Potential problems with AIO coolers are leaks, air bubbles in the line. What is the reliability with fluid in the system ? Air cooling is passive, a radiator with coolant being cycled continuously can have issues with plumbing. Any thought’s or idea’s about this. Just wondering. . .
I’ve always used air coolers. The one I have now for the 5800X is massive. Dual 140MM fans with 6 heat pipes. It’s the largest air cooler I’ve ever purchased. It’s the one recommended for this processor. There are lots of different makes. Again not all air coolers are equal either.
I ran AIO coolers for years before I ditched my desktop entirely and never had any problems, as long as you’re using reputable brands I don’t think there’s really that much to worry about.
So much quieter than any air cooler I ever used in a performance machine, and being able to mount the radiator wherever in my cases (which admittedly did make case selection more of a factor than it otherwise would have been in my ‘I don’t care I just need a big metal box to stick these parts in’ days) and give a more specific “out” direction for the heat generated was a big plus.
FINALLY. My PC is in my bedroom and the router is in the livingroom. I’ve been using WIFI. And while OK, it wasn’t the speed I knew was achievable. So I pick this up on Amazon. A 50 foot Cat 7 Ethernet cable. Inexpensive, flat (easy to hide along baseboard). The speed is MUCH better! Nearly 6 times faster internet.
Seagate Iron Wolf 4TB. Going to use it as a NFS Drive in my Computer. Seems really fast. Copy Movies and Music at around 280MB/s
And finally I got myself a 15m CAT7 network cable and laid it in the corners. I had to lay my old one across the room
I keep meaning to snag a 5 to replace the aging 4b I use in the guts of one of my arcade machines, but I keep forgetting I plan to do it and then not doing it.

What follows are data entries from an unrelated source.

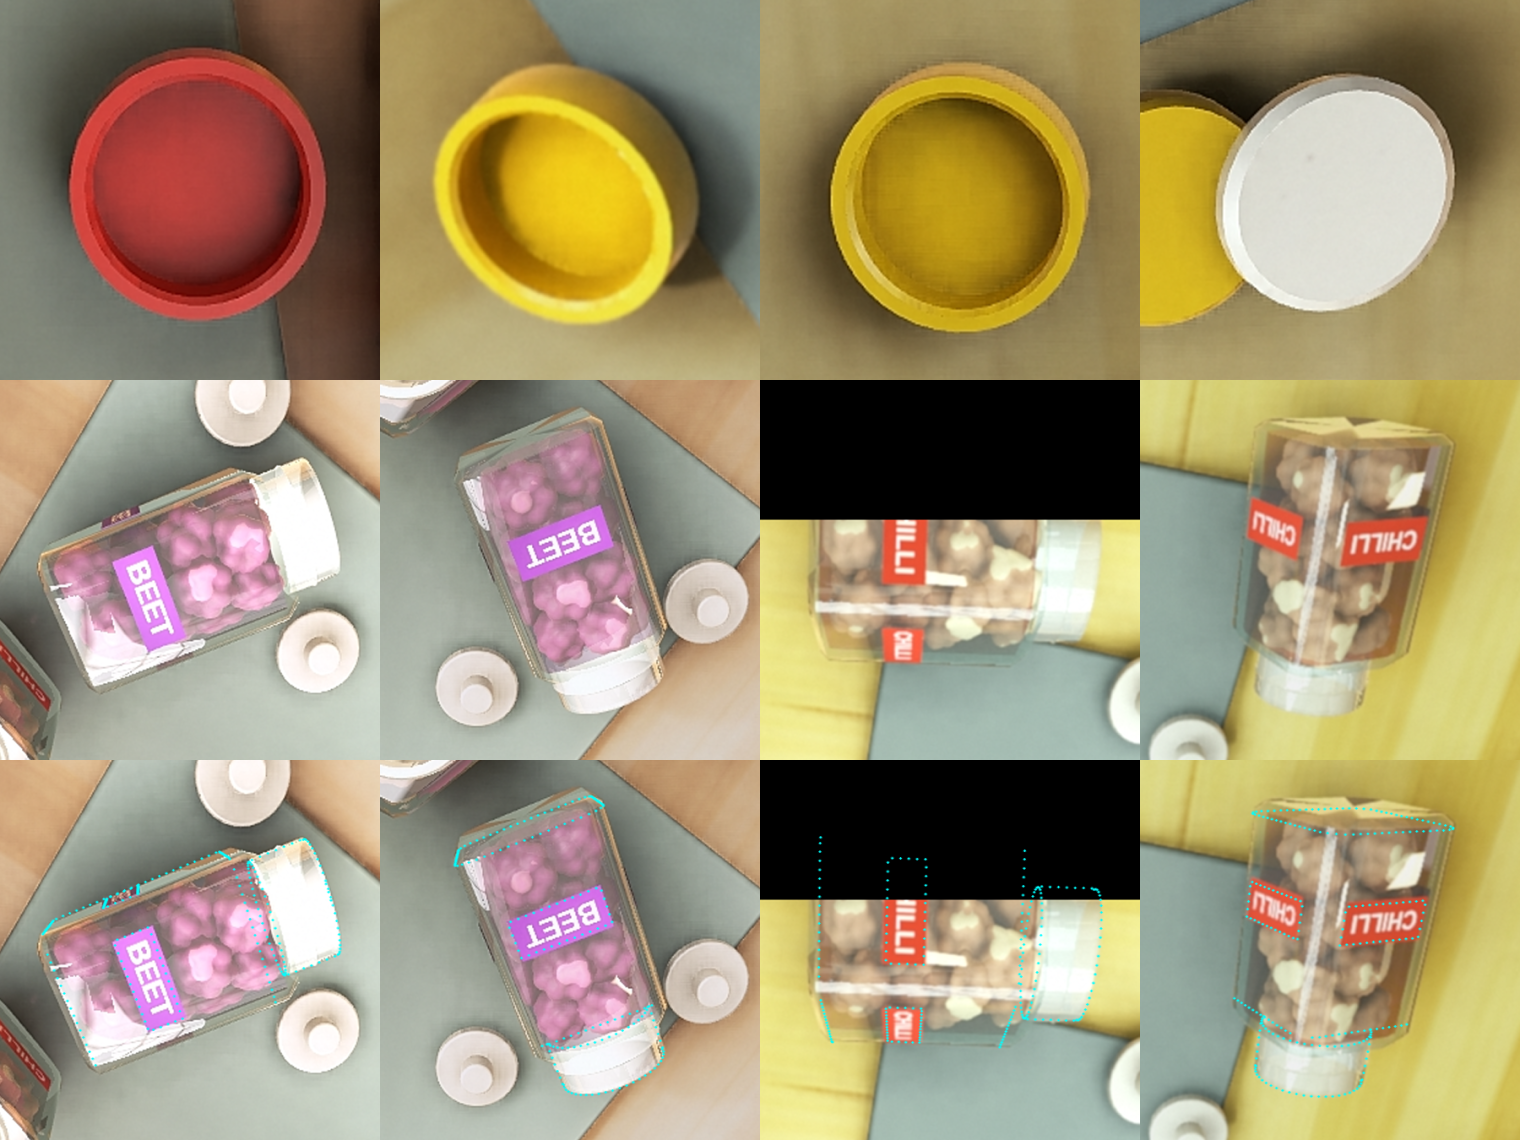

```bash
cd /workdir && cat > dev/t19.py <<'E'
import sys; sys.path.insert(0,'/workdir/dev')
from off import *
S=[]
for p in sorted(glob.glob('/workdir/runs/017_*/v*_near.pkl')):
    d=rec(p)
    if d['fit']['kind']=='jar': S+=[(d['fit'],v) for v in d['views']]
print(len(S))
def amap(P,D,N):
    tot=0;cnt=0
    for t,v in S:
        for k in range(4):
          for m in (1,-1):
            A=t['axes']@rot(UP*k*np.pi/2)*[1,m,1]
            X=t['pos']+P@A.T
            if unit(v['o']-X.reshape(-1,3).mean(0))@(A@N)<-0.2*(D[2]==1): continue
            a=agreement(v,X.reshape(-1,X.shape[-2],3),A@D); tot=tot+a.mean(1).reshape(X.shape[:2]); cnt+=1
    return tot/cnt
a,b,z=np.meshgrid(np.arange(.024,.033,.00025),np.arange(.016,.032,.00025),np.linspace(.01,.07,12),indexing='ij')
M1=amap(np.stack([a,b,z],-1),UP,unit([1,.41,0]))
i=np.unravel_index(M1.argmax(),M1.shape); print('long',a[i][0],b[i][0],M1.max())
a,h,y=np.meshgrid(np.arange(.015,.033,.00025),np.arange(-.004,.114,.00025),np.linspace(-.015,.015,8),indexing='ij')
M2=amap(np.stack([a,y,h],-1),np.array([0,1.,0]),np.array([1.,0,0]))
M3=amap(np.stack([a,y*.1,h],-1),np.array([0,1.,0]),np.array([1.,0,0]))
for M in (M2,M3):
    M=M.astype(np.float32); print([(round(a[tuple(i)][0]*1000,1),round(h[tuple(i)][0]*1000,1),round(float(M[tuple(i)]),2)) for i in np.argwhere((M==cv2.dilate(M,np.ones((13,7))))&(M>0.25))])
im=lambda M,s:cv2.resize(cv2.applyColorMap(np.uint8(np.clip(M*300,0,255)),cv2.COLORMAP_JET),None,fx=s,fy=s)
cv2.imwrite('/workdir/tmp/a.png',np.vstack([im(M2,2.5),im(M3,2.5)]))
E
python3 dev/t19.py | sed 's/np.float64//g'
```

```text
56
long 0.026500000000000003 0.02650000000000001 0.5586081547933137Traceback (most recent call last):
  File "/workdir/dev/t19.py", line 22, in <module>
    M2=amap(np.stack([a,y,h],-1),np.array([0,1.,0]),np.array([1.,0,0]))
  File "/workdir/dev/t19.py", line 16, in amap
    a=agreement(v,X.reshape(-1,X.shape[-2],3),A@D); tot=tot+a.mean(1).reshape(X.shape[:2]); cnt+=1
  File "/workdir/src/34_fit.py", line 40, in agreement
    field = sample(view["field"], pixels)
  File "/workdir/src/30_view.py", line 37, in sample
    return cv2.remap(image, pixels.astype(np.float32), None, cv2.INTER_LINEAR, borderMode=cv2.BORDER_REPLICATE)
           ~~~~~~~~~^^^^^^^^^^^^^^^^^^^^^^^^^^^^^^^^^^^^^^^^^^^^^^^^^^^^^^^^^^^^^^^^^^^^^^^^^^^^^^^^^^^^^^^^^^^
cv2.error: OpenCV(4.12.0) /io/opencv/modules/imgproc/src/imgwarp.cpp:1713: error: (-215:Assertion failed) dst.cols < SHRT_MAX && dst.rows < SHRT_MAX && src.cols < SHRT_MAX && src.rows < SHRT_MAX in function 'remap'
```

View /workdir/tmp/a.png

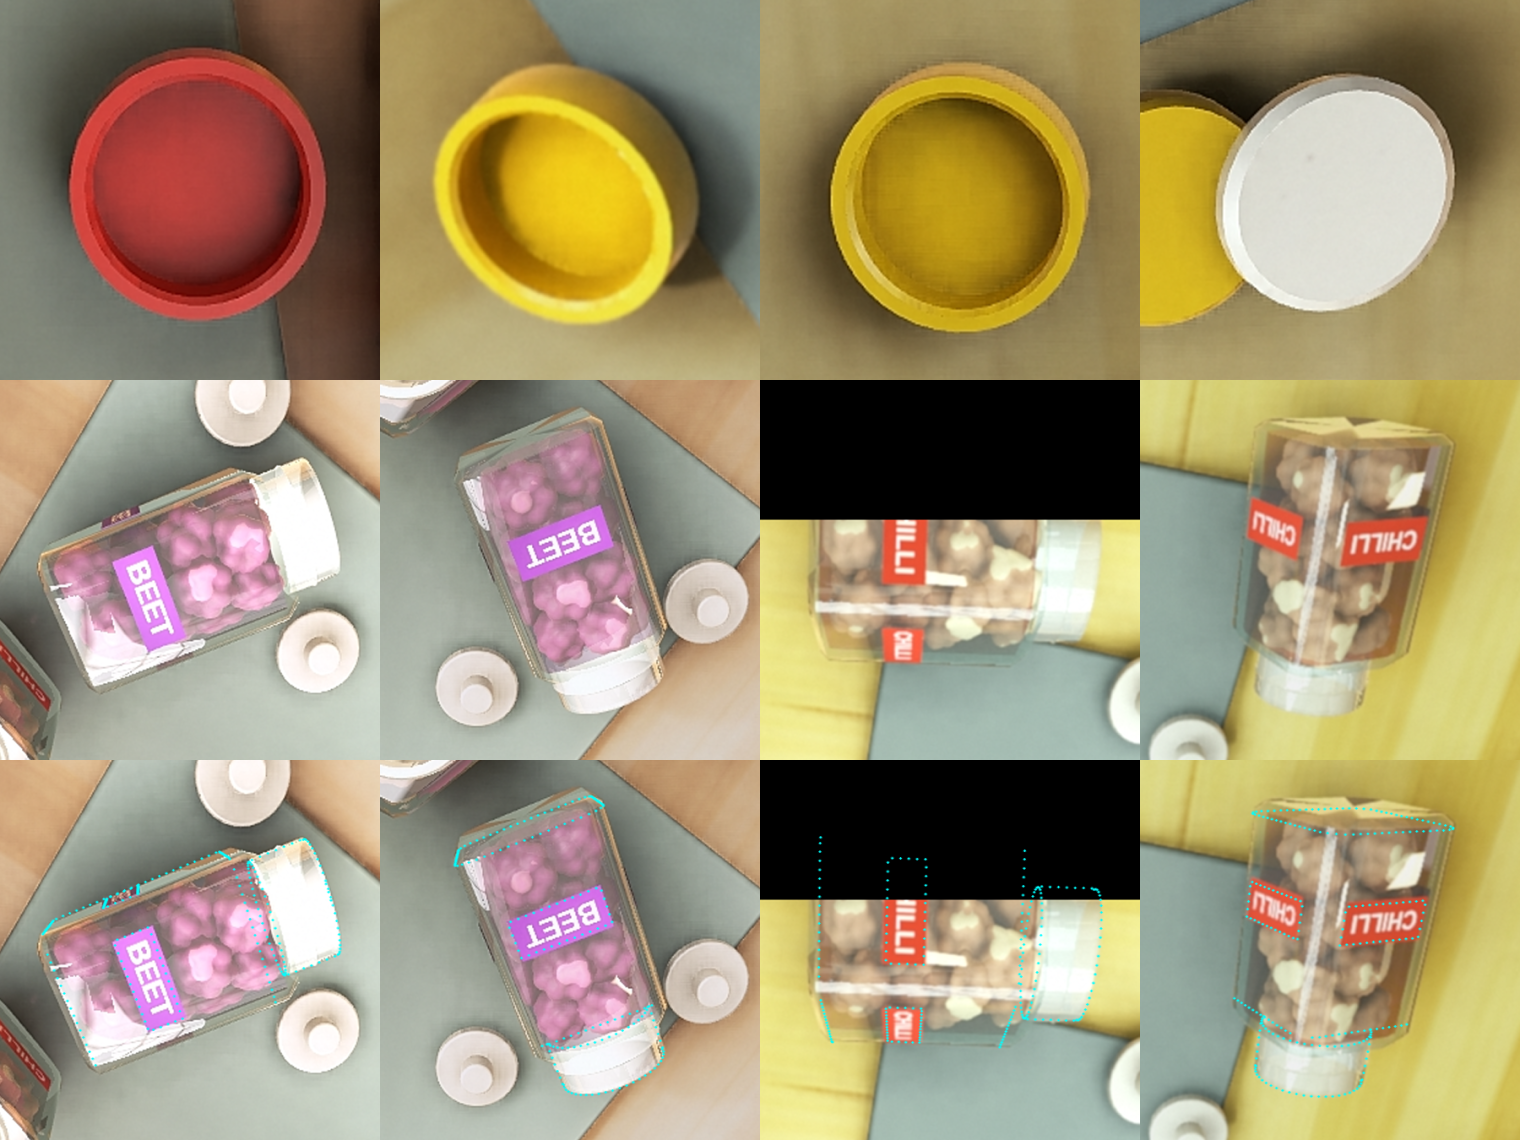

I should rectify that now but I don’t have my wallet handy, and by the time I’ve gotten round to having my wallet handy I will almost certainly have again forgotten I meant to buy a 5.
RPi 5 with USB 3 SSD is quite notably snappier than a RPi 4 with a USB 3 SSD.
RPi 5 with a NVME is snappier than a RPi 5 with a USB SSD.
It all depends on what the device is doing. With memory intensive apps running, such as booting, compiling, it is definitely faster. While reading E-mail, browsing, word processing and other daily routines, it is not real noticeable.
I was gifted a laptop here a couple of months back that was an old gateway. It had only 4 gigs of ram and while it worked it was slow so I decided to spend less than 20 dollars and got this for it.